Is sound a Nambu-Goldstone mode? The usual sound exists in solids, liquids, and gases, as a long-wavelength excitation with linear dispersion. Can its presence be attributed to the spontaneous breaking of some symmetry? In other words, is it a Goldstone mode of some symmetry?
 A: It depends on what sound you are talking about. Yes, in crystalline solids, sound is nothing but propagating phonons, in which case it is the Goldstone modes corresponding to broken translational symmetry.
In fluids, sound is a pressure-density wave and there it is not a Goldstone mode. It instead arises because of conservation laws governing the conservation of momentum and of mass (non-relativistically and in the absence of reactions) along with the presence of inertia.
A: Yes sound is a goldstone mode. Consider, for example, an ideal gas with particles at positions $\mathbf{x}_i$. There is a symmetry where we can displace each particle by some displacement $\mathbf{u}$. Of course this symmetry breaks spontaneously. By definition, we only observe $\mathbf{u}=\mathbf{0}$.

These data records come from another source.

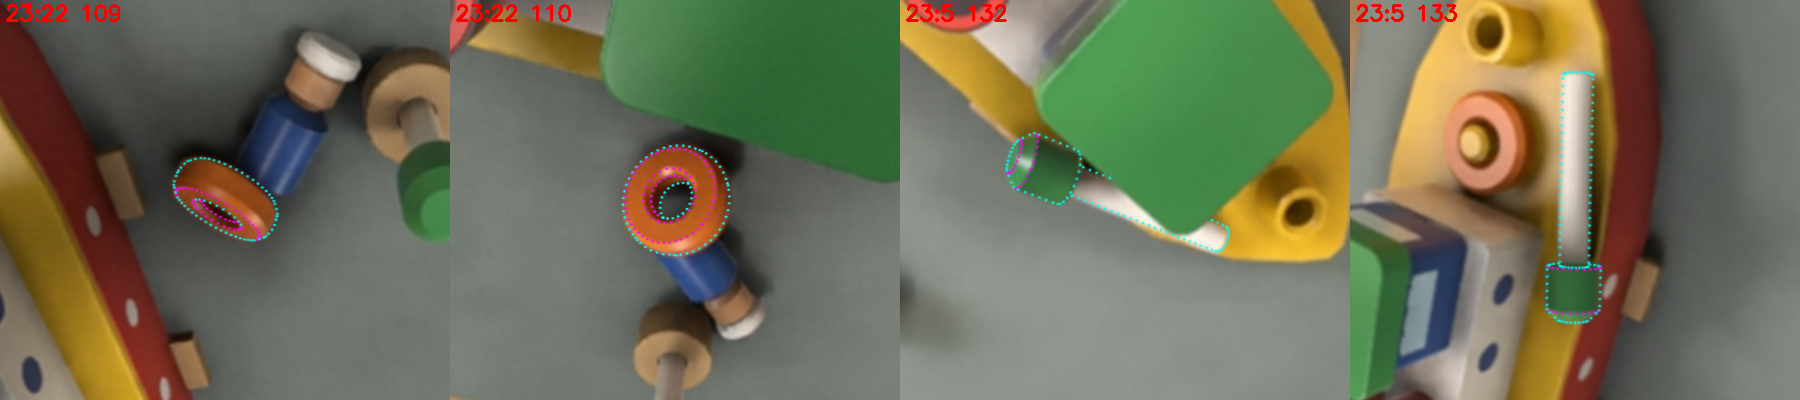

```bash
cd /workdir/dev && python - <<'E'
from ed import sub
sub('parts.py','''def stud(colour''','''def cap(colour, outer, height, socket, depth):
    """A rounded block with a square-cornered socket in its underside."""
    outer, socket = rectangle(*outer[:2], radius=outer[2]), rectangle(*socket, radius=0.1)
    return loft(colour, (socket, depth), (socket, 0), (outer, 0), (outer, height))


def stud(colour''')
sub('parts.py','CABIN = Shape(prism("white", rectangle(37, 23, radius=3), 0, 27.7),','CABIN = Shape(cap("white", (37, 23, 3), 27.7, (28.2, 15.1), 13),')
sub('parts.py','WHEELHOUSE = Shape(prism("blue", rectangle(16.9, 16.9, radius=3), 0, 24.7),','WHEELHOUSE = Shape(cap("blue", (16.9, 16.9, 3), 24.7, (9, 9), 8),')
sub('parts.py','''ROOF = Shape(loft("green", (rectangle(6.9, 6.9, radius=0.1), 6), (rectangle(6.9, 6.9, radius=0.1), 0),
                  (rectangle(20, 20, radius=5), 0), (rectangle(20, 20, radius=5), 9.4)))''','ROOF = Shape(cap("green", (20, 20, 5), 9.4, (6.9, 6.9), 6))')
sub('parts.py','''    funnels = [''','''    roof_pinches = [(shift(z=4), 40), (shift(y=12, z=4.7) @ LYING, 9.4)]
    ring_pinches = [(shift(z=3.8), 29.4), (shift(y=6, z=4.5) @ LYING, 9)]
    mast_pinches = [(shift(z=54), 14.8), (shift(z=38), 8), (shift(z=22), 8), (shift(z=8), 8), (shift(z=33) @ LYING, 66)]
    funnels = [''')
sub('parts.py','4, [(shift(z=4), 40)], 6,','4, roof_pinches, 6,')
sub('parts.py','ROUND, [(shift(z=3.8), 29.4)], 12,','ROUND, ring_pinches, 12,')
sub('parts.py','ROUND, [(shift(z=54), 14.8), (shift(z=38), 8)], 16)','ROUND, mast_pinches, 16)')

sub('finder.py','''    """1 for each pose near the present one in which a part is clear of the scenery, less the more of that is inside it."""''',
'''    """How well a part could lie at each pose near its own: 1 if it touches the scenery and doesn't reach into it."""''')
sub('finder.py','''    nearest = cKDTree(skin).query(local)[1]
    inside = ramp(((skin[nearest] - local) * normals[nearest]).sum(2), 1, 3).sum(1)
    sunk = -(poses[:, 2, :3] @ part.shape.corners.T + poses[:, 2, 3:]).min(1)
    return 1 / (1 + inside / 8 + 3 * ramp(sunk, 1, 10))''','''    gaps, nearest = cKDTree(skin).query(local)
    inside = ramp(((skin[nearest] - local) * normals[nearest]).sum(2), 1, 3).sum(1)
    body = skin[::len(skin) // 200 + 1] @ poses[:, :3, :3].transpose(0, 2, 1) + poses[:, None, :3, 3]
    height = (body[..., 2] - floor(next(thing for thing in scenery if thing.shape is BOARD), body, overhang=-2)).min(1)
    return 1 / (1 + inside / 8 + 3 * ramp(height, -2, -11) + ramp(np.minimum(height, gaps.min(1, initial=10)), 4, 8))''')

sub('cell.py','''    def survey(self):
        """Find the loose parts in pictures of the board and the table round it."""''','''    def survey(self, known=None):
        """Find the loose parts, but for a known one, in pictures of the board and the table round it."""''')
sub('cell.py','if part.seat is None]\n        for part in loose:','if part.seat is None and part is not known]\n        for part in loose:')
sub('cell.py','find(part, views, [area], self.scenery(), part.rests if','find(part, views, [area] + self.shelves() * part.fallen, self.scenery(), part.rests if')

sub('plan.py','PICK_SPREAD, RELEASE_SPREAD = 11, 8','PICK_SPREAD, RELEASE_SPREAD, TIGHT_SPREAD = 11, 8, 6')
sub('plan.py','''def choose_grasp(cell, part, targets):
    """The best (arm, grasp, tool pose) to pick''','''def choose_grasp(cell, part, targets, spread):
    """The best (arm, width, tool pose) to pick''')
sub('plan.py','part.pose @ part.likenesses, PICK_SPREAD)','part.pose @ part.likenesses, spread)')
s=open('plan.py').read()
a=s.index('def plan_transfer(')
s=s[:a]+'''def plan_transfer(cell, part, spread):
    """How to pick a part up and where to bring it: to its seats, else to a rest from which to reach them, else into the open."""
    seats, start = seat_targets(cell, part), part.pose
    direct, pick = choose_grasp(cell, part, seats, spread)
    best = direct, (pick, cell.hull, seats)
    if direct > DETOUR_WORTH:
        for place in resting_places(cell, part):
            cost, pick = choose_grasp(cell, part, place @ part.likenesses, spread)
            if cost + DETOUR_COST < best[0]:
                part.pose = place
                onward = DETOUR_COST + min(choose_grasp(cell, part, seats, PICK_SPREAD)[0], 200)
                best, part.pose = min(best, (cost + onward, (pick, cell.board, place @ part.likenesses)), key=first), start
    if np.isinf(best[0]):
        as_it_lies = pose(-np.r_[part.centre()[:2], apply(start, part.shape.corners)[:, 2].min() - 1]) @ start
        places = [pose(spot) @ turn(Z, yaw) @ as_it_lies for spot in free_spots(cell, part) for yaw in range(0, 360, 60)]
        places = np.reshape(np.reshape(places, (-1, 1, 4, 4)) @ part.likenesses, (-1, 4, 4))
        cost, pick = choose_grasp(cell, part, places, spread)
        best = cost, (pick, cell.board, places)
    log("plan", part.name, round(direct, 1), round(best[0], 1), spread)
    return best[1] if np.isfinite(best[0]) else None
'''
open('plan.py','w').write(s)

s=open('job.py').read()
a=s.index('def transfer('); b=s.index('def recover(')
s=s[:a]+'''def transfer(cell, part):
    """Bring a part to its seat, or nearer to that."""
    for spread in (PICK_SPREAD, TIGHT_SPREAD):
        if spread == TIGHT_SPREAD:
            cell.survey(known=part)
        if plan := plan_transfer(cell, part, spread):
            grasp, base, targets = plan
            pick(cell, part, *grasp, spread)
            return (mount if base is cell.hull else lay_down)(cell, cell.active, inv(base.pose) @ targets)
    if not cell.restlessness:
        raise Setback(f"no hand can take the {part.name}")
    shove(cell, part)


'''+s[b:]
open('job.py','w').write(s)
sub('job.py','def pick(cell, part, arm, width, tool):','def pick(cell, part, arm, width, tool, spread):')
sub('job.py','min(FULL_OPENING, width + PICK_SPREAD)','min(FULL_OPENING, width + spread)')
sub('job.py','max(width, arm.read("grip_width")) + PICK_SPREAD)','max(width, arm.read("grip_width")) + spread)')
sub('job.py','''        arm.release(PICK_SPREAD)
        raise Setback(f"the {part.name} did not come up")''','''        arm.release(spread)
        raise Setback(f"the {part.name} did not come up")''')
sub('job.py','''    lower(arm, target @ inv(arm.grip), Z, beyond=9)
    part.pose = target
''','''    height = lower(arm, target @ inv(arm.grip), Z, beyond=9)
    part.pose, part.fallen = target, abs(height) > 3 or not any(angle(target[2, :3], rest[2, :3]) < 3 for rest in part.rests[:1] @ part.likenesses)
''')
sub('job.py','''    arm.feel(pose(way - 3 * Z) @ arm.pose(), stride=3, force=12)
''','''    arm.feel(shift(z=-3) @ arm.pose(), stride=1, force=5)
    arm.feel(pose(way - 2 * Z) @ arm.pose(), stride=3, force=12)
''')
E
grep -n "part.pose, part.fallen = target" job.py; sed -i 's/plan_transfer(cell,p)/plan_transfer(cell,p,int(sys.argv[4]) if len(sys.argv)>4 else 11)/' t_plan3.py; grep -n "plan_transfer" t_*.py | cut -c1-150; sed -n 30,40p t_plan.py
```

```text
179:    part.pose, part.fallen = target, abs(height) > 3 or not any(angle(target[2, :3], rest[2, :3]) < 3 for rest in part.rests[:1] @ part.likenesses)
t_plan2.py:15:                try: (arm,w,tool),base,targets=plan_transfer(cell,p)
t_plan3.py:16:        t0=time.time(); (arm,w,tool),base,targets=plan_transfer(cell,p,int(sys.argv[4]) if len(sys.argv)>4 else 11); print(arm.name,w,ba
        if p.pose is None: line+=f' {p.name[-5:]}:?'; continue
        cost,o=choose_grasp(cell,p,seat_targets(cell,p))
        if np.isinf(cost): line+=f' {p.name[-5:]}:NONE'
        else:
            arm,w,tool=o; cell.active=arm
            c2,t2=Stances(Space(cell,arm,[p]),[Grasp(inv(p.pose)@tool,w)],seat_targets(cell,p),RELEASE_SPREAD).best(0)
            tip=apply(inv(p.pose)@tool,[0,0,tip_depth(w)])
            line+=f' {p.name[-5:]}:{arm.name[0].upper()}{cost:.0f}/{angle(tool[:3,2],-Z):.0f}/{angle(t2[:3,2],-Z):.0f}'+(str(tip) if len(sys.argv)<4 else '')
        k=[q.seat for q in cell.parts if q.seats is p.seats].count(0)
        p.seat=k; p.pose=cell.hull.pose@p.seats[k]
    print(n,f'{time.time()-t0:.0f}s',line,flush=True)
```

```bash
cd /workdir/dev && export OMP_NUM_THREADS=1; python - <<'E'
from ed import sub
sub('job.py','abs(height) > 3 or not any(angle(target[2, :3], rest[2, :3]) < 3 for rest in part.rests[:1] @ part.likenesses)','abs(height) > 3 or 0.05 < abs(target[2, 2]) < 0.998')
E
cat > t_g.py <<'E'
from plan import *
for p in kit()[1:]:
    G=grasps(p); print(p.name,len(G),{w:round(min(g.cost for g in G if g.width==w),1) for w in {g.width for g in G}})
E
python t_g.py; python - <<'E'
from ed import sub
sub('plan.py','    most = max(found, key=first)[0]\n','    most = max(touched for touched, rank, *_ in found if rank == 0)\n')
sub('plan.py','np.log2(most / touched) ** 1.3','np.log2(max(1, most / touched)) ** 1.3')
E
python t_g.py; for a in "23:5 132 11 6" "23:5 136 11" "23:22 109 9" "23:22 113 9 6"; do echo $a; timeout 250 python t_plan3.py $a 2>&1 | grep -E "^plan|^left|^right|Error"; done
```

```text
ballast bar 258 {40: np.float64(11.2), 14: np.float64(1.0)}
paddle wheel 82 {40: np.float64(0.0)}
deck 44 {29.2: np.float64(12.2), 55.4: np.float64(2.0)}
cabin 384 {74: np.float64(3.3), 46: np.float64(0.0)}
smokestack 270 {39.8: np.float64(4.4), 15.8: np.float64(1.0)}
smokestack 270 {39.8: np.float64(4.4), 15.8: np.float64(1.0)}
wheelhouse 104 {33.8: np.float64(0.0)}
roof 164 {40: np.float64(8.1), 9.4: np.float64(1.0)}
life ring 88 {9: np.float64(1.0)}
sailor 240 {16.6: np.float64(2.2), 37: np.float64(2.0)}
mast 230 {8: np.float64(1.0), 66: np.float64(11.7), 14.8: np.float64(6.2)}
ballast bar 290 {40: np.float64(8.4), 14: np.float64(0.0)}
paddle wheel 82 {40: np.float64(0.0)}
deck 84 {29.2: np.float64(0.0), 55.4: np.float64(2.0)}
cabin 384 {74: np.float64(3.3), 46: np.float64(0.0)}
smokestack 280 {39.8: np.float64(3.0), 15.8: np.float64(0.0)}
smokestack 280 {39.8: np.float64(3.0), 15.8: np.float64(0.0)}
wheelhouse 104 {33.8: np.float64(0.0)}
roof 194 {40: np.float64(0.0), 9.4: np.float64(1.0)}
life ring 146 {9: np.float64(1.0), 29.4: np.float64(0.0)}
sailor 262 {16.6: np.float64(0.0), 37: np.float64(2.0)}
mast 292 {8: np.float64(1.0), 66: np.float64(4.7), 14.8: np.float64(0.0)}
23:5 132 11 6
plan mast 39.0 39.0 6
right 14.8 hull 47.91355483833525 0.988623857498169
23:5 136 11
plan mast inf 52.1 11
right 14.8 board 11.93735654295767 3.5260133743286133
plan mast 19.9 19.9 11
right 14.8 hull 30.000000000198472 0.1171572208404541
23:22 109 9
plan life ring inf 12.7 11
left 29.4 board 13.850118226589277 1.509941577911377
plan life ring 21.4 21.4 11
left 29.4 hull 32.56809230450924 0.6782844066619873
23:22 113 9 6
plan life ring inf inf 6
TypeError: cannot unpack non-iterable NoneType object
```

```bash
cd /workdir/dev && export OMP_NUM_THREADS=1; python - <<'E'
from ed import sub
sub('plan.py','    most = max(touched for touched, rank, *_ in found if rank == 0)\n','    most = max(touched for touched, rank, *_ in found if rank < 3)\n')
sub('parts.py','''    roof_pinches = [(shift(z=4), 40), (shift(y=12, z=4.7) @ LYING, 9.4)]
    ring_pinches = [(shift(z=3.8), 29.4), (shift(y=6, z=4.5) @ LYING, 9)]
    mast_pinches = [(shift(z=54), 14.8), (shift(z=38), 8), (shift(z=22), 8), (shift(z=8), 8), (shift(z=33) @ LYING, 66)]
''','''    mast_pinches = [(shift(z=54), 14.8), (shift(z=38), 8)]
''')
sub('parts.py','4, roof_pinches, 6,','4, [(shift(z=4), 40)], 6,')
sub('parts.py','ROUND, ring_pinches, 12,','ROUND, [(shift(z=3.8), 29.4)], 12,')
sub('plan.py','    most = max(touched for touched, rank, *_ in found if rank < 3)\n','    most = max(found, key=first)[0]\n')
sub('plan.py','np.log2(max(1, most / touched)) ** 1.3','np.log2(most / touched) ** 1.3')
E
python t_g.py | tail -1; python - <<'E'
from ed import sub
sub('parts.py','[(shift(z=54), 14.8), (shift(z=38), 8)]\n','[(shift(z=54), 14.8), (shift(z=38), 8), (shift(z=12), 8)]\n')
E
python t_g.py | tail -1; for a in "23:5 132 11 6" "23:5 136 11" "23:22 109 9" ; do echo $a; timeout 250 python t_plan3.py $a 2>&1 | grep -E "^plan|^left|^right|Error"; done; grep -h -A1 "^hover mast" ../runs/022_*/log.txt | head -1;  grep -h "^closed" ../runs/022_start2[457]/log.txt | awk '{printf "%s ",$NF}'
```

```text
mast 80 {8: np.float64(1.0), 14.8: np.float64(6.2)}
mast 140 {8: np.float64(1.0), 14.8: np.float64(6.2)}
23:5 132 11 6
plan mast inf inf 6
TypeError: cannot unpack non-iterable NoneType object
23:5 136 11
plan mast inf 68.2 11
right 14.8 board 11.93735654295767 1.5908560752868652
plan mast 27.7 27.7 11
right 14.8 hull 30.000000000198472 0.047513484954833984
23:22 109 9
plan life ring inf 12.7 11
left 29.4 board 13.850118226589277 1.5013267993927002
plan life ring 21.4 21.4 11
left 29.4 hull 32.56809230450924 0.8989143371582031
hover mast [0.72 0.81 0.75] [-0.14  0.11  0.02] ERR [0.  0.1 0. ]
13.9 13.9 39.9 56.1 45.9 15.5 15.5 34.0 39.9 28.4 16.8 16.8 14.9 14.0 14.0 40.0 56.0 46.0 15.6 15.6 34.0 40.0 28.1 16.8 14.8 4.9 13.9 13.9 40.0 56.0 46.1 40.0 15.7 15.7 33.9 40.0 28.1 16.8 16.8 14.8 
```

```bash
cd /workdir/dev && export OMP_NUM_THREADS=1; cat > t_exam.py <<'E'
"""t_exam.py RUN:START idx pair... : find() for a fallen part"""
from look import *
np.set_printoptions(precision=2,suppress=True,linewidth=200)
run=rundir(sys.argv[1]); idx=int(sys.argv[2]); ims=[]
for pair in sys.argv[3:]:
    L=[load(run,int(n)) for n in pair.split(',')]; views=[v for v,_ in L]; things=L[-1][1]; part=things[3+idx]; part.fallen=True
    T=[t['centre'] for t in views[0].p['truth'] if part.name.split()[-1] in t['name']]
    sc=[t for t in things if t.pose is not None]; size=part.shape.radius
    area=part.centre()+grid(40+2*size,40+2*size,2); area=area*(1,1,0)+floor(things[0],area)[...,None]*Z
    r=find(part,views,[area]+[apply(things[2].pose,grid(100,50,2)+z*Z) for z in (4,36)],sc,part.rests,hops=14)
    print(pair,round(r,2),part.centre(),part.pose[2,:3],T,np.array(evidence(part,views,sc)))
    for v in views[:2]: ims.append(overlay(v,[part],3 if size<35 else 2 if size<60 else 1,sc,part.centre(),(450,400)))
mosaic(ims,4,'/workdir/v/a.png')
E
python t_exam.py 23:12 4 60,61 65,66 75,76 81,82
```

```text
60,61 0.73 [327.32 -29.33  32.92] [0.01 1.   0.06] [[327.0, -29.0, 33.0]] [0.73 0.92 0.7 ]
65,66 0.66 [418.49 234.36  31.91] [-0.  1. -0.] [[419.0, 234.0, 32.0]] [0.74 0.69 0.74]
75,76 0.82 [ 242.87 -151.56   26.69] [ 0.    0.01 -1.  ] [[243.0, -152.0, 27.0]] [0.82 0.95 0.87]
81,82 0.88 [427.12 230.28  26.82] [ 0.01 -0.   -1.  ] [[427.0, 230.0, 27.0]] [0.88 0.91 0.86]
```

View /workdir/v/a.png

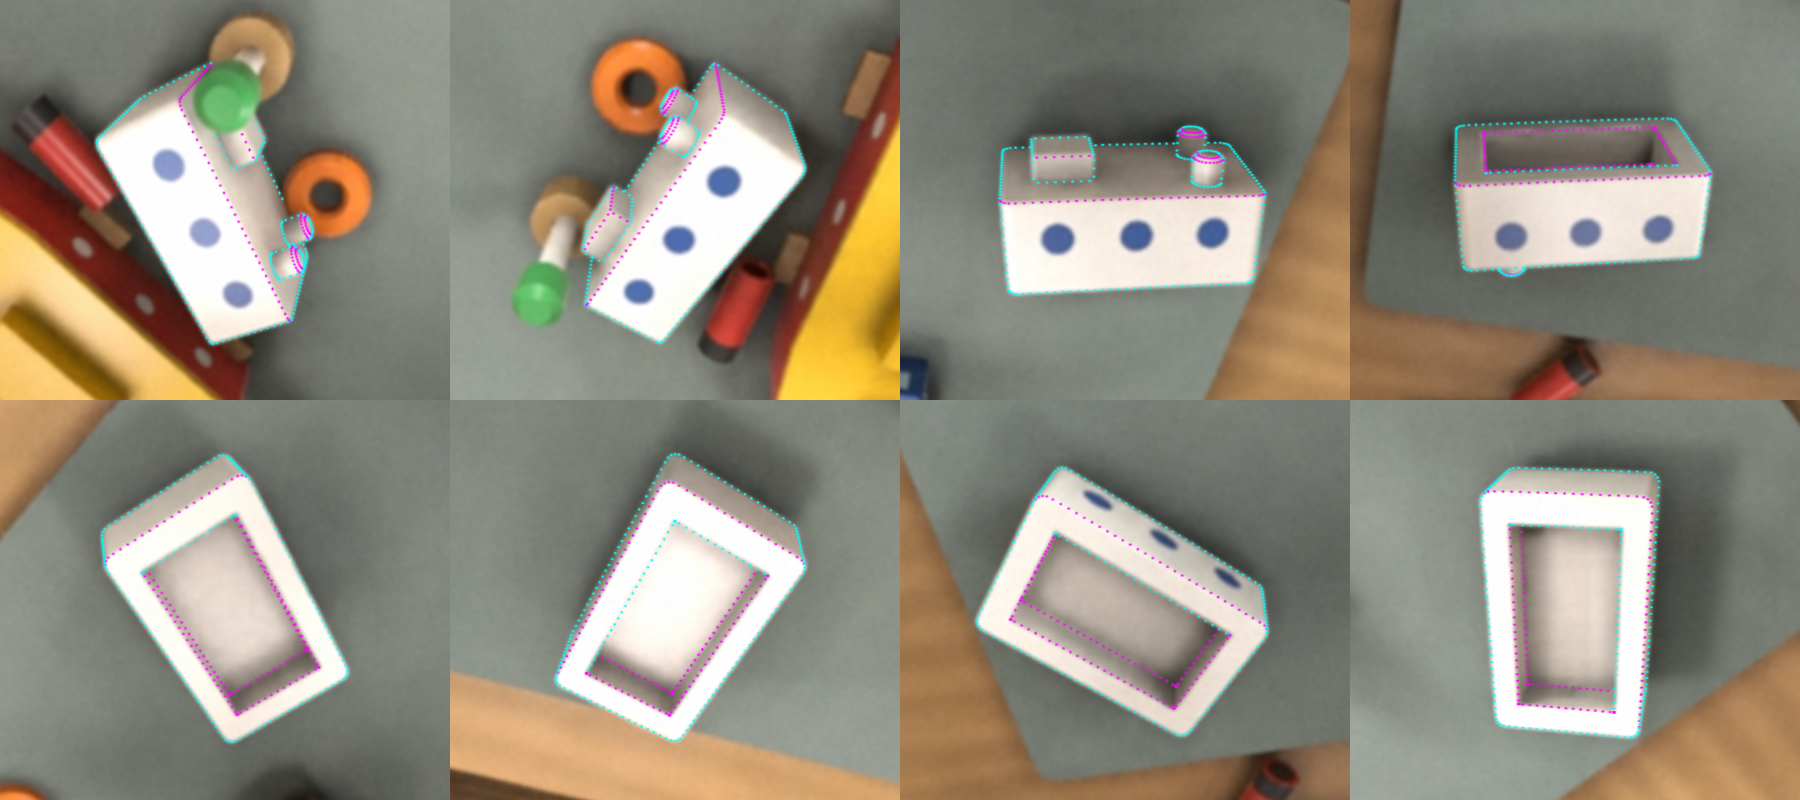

The goldstone modes corresponding to this symmetry are modes where $\mathbf{u}$ is nonzero and varies spatially with some wavevector $\mathbf{k}$. That is, each particle gets displaced according to $\mathbf{x}_i \to \mathbf{x}_i + \mathbf{u} \cos(\mathbf{k} \cdot \mathbf{x}_i)$. This displacment will cause a sinusoidal variation in density, and therefore  sinusoidal varation in pressure, which is what sound is. 
Notice that the energy of the mode goes to zero as $\mathbf{k}$ goes to zero, since the $\mathbf{k}=\mathbf{0}$ limit is just a uniform shift, which requires zero energy. That is the idea behind goldstone modes. This same logic applies in liquids and solids as well.